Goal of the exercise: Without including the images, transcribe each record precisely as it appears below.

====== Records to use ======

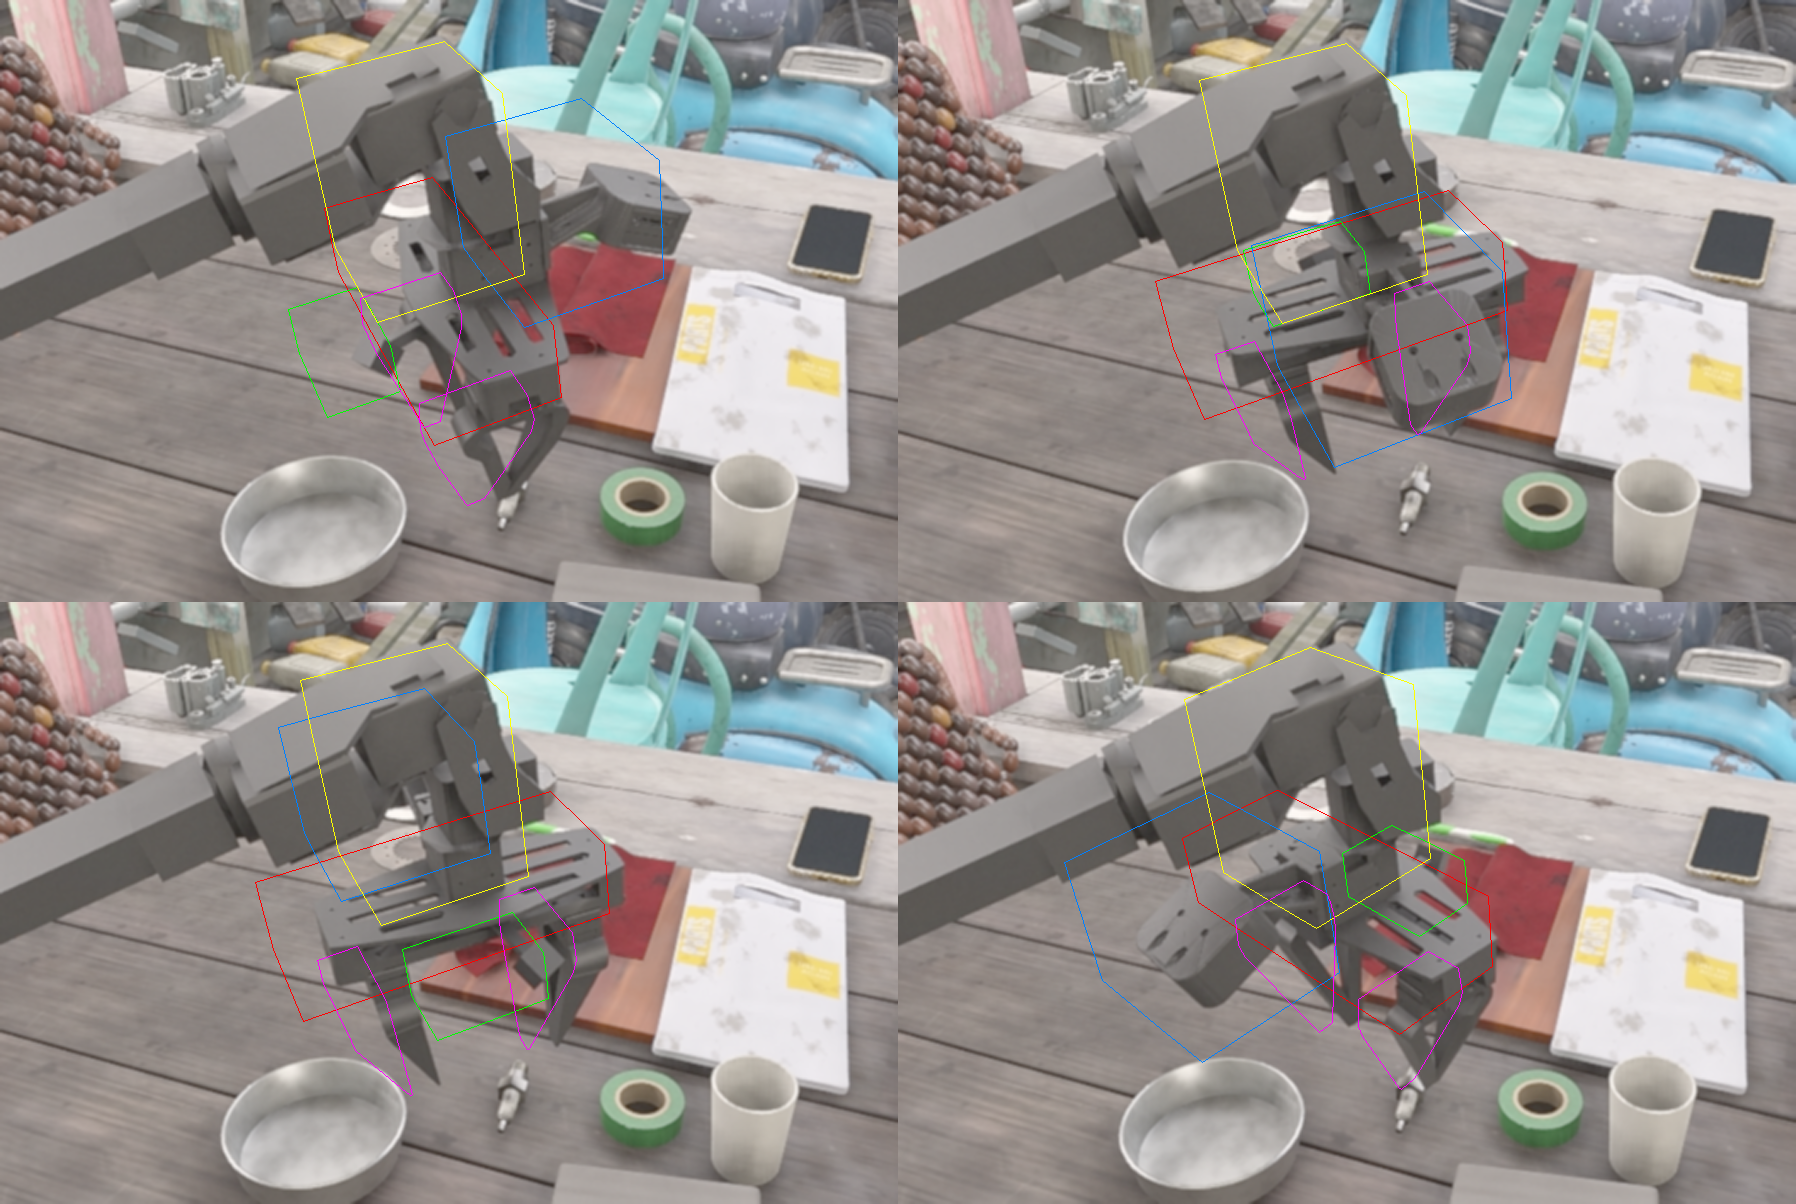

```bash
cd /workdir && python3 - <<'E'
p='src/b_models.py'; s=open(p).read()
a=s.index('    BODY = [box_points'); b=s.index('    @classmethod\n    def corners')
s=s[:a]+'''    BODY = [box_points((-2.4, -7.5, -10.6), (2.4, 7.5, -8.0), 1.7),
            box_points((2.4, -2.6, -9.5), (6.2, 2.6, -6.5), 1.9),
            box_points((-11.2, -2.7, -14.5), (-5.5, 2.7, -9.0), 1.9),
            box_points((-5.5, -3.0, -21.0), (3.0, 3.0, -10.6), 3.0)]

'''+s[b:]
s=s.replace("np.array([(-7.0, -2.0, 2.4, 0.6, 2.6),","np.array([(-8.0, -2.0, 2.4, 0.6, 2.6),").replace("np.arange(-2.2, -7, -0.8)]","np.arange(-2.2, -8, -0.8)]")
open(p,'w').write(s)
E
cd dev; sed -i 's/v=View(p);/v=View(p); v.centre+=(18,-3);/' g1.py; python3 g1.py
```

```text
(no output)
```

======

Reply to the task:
```bash
cd /workdir && python3 - <<'E'
p='src/b_models.py'; s=open(p).read()
a=s.index('    BODY = [box_points'); b=s.index('    @classmethod\n    def corners')
s=s[:a]+'''    BODY = [box_points((-2.4, -7.5, -10.6), (2.4, 7.5, -8.0), 1.7),
            box_points((2.4, -2.6, -9.5), (6.2, 2.6, -6.5), 1.9),
            box_points((-11.2, -2.7, -14.5), (-5.5, 2.7, -9.0), 1.9),
            box_points((-5.5, -3.0, -21.0), (3.0, 3.0, -10.6), 3.0)]

'''+s[b:]
s=s.replace("np.array([(-7.0, -2.0, 2.4, 0.6, 2.6),","np.array([(-8.0, -2.0, 2.4, 0.6, 2.6),").replace("np.arange(-2.2, -7, -0.8)]","np.arange(-2.2, -8, -0.8)]")
open(p,'w').write(s)
E
cd dev; sed -i 's/v=View(p);/v=View(p); v.centre+=(18,-3);/' g1.py; python3 g1.py
```

```text
(no output)
```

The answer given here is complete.